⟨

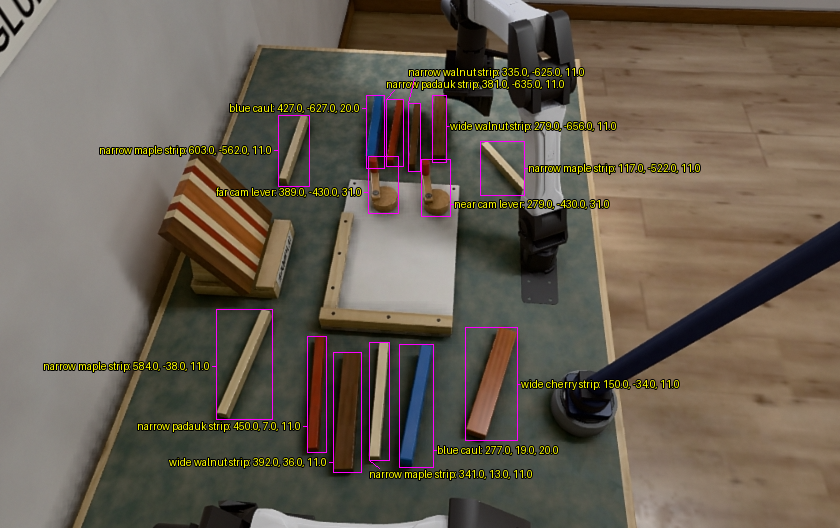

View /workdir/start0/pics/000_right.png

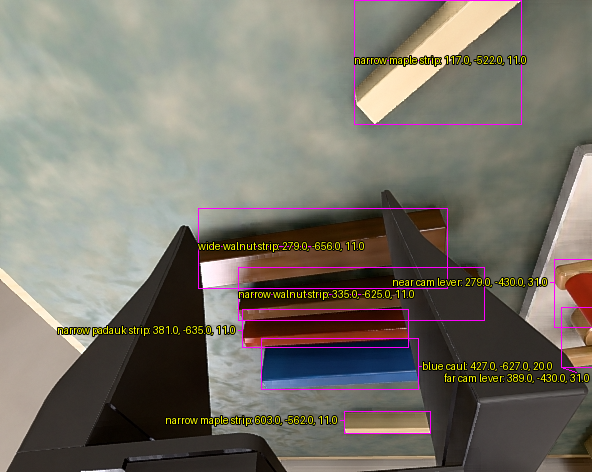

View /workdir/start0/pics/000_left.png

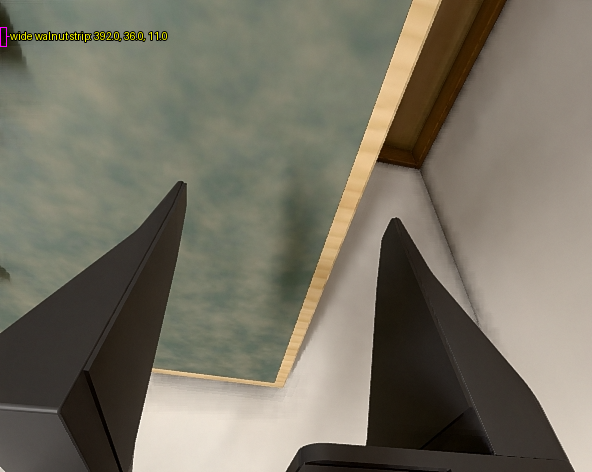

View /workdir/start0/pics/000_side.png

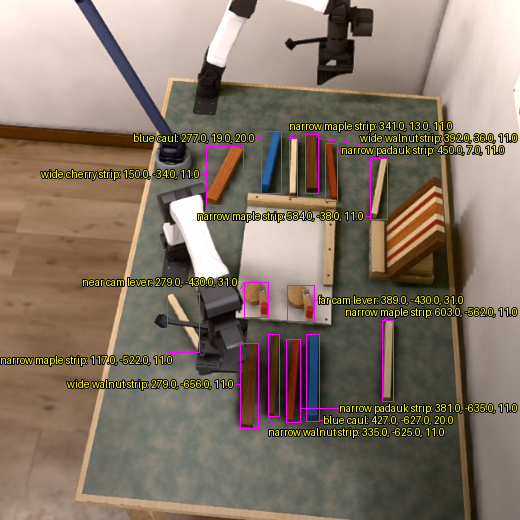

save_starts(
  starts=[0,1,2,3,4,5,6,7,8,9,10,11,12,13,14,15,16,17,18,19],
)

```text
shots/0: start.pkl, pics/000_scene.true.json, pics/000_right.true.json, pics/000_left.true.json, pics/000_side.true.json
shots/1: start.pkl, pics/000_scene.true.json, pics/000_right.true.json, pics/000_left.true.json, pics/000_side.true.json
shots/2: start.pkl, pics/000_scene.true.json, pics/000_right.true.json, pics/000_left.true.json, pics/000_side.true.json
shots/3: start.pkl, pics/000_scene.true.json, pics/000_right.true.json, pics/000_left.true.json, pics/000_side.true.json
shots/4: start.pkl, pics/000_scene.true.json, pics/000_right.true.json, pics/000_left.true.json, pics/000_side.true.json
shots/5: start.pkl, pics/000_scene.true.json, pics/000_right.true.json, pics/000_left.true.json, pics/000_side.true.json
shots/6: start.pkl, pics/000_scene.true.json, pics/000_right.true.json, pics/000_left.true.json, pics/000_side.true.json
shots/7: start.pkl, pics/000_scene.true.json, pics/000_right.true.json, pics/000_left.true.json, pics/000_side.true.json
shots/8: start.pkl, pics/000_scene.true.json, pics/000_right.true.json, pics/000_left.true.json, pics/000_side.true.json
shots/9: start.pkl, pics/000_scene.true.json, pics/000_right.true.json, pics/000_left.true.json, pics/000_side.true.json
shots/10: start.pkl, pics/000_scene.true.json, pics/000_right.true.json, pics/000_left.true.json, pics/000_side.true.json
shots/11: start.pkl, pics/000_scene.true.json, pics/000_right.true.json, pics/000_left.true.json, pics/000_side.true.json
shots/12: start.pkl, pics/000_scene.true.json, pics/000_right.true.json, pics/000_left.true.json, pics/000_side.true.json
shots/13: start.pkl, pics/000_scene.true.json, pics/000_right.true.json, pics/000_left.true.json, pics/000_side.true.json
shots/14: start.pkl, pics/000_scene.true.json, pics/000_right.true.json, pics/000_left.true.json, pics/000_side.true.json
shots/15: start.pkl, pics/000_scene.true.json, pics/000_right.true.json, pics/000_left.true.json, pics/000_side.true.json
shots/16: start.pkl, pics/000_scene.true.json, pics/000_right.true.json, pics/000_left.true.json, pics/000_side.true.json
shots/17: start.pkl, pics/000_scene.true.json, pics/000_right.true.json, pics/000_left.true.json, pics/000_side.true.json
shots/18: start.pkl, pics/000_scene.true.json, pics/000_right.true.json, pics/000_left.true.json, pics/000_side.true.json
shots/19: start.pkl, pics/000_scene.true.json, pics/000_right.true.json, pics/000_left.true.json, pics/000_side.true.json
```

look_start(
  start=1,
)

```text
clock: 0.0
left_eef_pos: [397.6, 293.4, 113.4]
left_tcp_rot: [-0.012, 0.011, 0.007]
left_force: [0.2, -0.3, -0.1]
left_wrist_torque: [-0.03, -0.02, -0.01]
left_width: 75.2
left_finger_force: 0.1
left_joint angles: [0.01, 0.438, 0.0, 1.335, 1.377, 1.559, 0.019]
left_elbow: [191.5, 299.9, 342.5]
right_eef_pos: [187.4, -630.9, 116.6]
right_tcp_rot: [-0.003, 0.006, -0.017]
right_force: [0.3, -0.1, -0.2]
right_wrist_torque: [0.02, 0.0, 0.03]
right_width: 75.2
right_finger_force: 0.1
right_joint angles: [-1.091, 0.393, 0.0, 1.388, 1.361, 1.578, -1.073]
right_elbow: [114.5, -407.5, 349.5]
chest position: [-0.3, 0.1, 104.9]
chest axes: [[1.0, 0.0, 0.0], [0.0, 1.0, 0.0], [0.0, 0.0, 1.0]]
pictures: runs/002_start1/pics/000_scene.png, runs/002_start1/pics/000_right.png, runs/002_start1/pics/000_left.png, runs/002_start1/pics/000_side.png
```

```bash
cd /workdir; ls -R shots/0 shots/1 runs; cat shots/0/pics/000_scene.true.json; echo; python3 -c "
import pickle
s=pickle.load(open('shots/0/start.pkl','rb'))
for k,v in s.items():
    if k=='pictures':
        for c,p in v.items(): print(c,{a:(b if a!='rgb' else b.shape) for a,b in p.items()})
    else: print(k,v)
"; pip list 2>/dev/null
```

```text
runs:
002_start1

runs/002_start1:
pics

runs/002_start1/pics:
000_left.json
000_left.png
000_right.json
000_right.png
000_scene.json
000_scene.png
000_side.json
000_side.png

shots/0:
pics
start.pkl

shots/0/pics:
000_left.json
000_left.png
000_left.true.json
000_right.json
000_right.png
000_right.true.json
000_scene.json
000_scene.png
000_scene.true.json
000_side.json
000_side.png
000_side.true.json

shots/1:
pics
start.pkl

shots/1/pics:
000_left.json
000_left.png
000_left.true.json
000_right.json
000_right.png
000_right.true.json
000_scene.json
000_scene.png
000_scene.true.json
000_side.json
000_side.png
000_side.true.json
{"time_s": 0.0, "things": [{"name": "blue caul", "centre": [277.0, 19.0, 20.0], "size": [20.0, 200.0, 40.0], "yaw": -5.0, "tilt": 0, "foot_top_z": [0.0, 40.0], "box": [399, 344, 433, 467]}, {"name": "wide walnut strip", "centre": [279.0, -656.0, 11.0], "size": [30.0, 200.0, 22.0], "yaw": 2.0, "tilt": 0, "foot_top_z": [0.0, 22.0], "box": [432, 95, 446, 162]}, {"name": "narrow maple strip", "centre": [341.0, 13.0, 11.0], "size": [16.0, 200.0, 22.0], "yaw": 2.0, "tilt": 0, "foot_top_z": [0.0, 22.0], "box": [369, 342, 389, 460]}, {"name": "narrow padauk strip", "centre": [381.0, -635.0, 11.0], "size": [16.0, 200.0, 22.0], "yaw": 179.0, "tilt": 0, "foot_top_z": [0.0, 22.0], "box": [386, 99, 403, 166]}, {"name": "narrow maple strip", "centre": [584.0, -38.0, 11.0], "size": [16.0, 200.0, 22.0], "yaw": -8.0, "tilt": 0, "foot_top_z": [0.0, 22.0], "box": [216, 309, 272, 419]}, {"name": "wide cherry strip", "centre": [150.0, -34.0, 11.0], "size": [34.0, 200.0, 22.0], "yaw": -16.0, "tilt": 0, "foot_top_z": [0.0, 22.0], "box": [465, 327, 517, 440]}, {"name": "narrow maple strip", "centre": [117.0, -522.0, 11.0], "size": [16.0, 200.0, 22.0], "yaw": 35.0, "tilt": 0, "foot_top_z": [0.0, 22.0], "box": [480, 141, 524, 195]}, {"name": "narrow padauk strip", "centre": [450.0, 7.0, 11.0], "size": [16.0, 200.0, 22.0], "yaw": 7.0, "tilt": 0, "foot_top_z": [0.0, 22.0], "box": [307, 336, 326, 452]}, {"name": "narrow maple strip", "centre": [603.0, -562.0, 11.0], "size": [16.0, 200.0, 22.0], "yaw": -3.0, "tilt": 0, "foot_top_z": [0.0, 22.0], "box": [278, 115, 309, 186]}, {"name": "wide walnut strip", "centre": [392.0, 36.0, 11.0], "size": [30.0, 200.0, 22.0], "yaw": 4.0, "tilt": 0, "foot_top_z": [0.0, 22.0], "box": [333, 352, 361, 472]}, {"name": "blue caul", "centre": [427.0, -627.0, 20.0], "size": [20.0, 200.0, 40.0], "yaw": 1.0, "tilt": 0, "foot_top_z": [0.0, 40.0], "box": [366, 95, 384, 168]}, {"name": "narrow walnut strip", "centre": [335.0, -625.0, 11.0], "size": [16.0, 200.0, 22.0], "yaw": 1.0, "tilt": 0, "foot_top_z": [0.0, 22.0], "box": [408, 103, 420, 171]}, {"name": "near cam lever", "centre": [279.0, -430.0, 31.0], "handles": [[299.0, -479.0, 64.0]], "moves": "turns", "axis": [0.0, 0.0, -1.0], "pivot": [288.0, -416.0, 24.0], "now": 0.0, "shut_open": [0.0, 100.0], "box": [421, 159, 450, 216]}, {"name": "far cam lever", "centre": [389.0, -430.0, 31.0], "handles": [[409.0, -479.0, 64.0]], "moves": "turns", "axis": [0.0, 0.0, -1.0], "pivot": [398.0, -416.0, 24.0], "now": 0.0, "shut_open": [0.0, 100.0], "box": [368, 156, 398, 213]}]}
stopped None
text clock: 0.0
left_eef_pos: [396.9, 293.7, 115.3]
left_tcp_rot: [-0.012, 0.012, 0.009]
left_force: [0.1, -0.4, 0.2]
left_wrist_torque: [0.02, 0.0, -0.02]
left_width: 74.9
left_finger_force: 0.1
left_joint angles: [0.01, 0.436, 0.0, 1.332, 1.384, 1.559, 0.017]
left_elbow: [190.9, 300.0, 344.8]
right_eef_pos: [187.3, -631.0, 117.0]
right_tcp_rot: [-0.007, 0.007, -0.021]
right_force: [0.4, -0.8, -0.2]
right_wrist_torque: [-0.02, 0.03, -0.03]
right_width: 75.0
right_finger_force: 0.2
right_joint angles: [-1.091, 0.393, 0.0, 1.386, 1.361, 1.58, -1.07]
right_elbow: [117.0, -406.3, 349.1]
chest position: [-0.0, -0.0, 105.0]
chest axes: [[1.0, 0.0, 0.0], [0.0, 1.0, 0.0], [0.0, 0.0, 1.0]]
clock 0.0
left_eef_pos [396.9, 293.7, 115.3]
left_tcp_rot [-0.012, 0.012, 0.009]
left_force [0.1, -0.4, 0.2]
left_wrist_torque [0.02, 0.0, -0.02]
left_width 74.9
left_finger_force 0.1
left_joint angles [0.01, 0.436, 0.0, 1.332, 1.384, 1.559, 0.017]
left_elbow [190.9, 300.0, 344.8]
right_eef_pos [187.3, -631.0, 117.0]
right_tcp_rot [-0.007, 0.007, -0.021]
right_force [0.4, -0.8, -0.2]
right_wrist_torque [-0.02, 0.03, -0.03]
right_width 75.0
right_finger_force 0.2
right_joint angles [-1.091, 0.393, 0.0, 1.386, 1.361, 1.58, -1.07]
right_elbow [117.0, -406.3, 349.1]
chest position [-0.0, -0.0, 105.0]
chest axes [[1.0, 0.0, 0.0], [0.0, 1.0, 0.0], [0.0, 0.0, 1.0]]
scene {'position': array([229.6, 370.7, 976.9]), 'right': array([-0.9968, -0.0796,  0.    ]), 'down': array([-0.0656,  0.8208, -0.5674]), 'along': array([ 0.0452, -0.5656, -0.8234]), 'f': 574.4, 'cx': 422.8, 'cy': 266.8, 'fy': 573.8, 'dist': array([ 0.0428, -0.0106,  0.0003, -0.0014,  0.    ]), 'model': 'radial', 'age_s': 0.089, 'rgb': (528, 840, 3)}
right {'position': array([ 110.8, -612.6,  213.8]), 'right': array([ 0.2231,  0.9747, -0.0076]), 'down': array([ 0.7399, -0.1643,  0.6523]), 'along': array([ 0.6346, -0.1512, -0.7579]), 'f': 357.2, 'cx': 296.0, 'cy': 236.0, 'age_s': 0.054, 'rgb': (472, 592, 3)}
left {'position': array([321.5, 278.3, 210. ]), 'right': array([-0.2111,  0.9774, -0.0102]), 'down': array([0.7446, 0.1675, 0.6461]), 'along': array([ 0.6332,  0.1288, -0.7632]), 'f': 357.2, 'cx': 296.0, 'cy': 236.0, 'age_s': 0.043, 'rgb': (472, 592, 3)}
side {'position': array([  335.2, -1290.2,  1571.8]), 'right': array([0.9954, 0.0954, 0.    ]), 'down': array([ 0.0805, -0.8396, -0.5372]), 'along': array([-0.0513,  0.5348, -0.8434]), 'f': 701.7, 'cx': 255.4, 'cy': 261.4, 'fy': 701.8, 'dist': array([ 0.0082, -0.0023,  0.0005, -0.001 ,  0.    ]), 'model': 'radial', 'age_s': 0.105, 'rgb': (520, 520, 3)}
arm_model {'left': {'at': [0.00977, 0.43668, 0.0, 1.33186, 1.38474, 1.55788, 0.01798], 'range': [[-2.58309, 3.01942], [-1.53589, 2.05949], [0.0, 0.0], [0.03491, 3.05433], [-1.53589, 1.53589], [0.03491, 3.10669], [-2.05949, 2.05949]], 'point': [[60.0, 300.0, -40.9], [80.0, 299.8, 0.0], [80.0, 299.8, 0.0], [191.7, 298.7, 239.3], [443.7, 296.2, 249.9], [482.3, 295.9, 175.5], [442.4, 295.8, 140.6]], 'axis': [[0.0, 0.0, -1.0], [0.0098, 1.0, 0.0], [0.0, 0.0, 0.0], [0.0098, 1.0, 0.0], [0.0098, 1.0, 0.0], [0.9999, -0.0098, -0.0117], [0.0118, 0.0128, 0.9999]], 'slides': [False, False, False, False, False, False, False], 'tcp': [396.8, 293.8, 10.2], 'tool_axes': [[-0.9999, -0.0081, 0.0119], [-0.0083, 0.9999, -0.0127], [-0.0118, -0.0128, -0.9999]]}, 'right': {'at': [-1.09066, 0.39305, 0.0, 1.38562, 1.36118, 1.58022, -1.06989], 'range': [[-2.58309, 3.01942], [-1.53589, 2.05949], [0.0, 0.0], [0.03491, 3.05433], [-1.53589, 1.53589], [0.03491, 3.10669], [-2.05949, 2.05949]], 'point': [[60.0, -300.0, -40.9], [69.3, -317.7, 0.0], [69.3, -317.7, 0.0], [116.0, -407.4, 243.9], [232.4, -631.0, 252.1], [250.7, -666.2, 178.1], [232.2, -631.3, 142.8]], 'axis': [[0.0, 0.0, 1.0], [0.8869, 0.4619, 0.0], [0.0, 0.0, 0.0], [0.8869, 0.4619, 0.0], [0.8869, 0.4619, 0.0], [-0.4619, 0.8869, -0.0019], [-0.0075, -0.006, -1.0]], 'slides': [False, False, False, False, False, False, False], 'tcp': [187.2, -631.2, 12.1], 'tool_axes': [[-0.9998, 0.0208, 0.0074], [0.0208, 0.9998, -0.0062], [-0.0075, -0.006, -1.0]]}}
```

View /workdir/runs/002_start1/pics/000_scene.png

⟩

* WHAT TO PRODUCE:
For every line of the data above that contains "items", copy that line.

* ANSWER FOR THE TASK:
for k,v in s.items():
        for c,p in v.items(): print(c,{a:(b if a!='rgb' else b.shape) for a,b in p.items()})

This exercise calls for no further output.